CHAPTER 3: The Debate on the $6,000 Dollar – A Technical Refutation

3.1 The Fallacy of Universal "Pass-Through"

In Argentina, it is assumed that High Dollar = High Inflation = Poverty. The CI 116 Model demonstrates that this equation is false if two independent variables are intervened:

  1. Wage-Goods Prices (Food and Energy): Frozen.
  2. Nominal Incomes (Wages): Growing above the inflation of non-regulated goods.

 

3.2 Simulation of Real Impact (Month 3 with Dollar at $5,000)

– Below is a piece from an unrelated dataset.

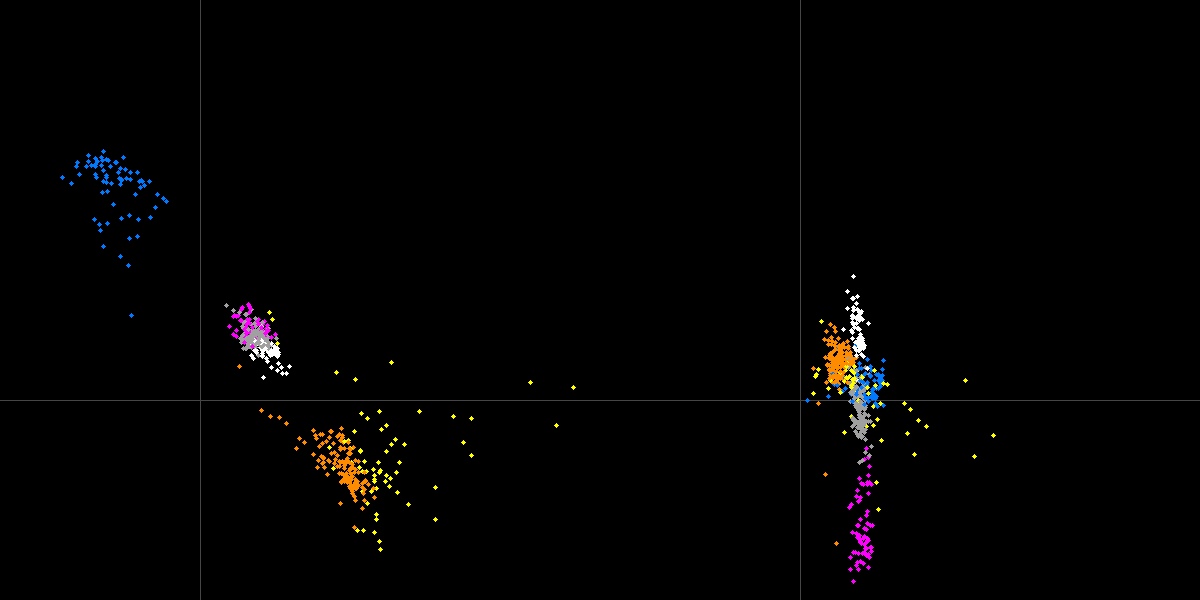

Concept Price / Value Purchasing Power of the Wage (Base 100 = 2025)
Average Wage $2,500,000 (ARS) +185%
Basic Food Basket $250,000 (Frozen) Yields 10 Baskets (Previously yielded 4)
Mid-Range Mobile Phone (Imported) $4,000,000 (ARS) Temporarily inaccessible
National Clothing $80,000 (ARS) Very Accessible
Bus Ticket $800 (Frozen) Irrelevant in the budget

 

Conclusion: The wage earner lives better in terms of essentials (eating, travelling, dressing in national production). They lose access to imported luxury consumption for 6-9 months, until credit or local production substitutes it.

 

3.3 Impact on Importers and Exporters

  • Importer of Producible Goods (Textile): Closes or reconverts. This is the policy's objective: to substitute imports.
  • Technology Importer: Wins. Accesses a relatively cheap dollar (due to the 0% tariff) and finances over 10 years.
  • Commodity Exporter: Wins. Liquidates at an extremely high real exchange rate, while their internal costs in dollars (wages, energy) are extremely low.

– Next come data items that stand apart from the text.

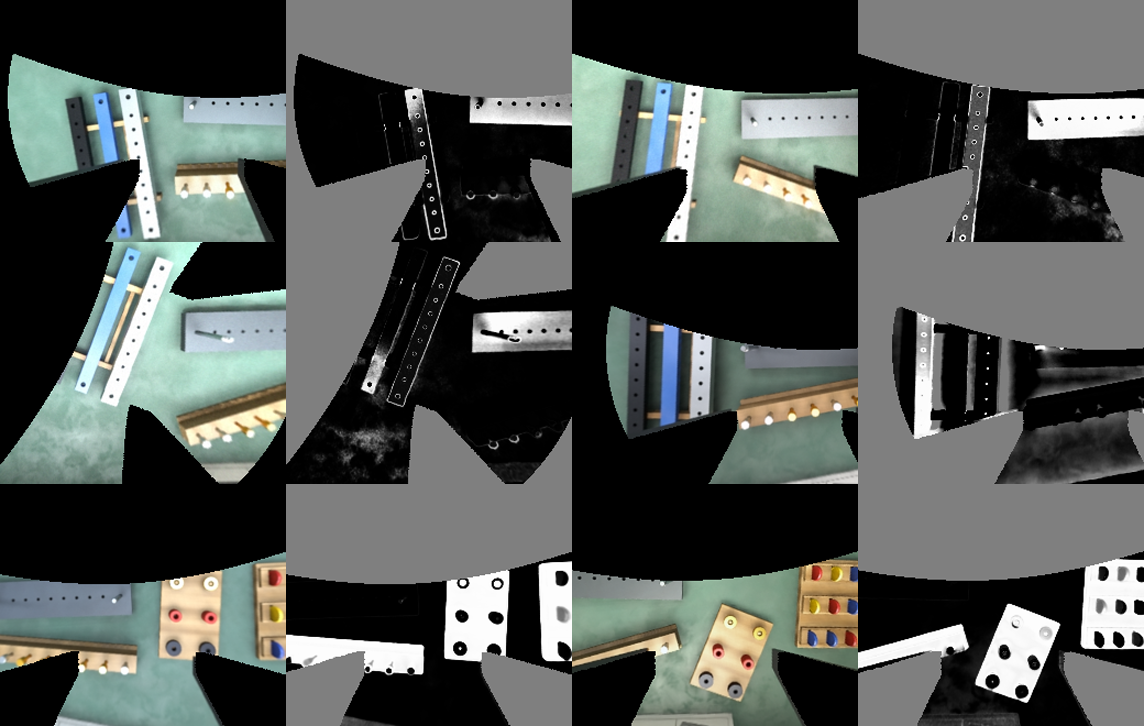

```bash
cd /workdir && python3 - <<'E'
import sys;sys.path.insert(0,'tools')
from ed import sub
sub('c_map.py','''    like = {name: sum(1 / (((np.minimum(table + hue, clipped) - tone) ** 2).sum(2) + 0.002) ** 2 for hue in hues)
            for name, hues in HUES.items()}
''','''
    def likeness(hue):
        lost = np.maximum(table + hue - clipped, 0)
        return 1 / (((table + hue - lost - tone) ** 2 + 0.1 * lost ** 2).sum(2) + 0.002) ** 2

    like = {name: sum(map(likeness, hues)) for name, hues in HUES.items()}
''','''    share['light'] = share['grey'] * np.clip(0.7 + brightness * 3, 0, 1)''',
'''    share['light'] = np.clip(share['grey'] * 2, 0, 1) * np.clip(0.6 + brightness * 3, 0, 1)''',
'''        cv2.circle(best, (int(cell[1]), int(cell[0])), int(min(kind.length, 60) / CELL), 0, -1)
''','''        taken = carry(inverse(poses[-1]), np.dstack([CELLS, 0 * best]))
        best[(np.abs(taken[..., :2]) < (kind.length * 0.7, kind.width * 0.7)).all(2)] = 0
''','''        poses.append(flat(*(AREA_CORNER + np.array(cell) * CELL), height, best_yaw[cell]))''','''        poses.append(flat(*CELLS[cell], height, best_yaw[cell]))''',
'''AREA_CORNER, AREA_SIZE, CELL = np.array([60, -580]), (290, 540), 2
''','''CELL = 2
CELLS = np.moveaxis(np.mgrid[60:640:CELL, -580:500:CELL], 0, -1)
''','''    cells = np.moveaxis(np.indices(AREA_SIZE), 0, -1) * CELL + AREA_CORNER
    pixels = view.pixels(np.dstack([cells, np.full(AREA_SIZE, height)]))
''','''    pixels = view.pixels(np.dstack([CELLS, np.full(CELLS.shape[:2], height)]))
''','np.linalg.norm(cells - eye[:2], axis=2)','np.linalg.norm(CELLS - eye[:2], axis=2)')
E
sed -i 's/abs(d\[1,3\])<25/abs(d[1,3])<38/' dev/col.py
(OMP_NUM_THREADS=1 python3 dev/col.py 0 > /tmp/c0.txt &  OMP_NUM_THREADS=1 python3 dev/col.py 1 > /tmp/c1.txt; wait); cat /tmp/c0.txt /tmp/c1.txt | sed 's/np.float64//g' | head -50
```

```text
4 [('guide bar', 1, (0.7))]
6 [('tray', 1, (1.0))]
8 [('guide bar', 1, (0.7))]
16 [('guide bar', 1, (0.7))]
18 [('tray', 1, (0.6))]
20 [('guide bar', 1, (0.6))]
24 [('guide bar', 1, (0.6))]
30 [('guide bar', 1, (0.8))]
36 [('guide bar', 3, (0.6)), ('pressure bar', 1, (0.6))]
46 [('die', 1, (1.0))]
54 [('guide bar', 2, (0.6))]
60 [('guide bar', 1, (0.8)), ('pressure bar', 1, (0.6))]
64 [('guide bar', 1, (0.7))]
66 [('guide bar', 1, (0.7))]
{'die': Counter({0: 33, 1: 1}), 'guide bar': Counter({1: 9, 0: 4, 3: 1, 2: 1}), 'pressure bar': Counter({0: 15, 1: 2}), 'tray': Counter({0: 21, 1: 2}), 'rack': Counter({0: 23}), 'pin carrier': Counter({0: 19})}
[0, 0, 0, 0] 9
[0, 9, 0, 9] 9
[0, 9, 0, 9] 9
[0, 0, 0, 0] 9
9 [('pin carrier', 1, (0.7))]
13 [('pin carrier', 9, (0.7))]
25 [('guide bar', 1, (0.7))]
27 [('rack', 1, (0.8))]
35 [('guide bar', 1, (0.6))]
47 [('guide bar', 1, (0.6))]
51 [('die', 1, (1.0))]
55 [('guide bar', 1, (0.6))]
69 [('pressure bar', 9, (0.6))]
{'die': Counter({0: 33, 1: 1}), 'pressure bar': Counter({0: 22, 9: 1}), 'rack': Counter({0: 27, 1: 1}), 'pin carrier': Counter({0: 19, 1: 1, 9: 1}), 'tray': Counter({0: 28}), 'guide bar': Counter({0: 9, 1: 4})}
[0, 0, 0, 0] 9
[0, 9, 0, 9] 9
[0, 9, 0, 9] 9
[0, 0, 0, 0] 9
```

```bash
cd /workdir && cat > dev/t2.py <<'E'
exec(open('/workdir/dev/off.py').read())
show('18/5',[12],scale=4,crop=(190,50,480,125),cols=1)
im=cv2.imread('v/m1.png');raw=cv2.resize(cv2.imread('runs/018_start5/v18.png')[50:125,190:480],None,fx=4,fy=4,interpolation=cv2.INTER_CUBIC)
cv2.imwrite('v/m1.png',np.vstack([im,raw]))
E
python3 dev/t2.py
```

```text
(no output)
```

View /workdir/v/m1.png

CHAPTER 4: Conclusions and Long-Term Sustainability

4.1 Strengths of the Model

  • Sequential Coherence: No phase contradicts the previous one.
  • Social Shield: Workers do not pay the cost of the productive transition.
  • Capital Debugging: Speculative capital dismisses itself in the first 5 months.
  • Institutional Anchor: Political reform (Parliamentarism) is the nominal anchor the markets need to believe in the long term.

 

4.2 Identified Risks and Mitigations

Risk Mitigation in the Plan
Shortages due to capped prices Expensive dollar discourages imported consumption. Domestic Quota (Month 18) ensures local supply.
Corruption in Tariffs Technology (Non-Producible) enters "in a sealed box". Control is focused only on mass consumer goods (PSA and Customs).
Fiscal Crisis due to initial issuance Financing via Tariffs (Month 5) and lower spending on subsidies due to reactivation.
Flight of Multinationals Those that do not want to reinvest leave. The domestic market of 45 million people with high wages attracts new productive investments.

4.3 Final Verdict

The plan described is neither an adjustment nor irresponsible populism. It is a change of accumulation regime.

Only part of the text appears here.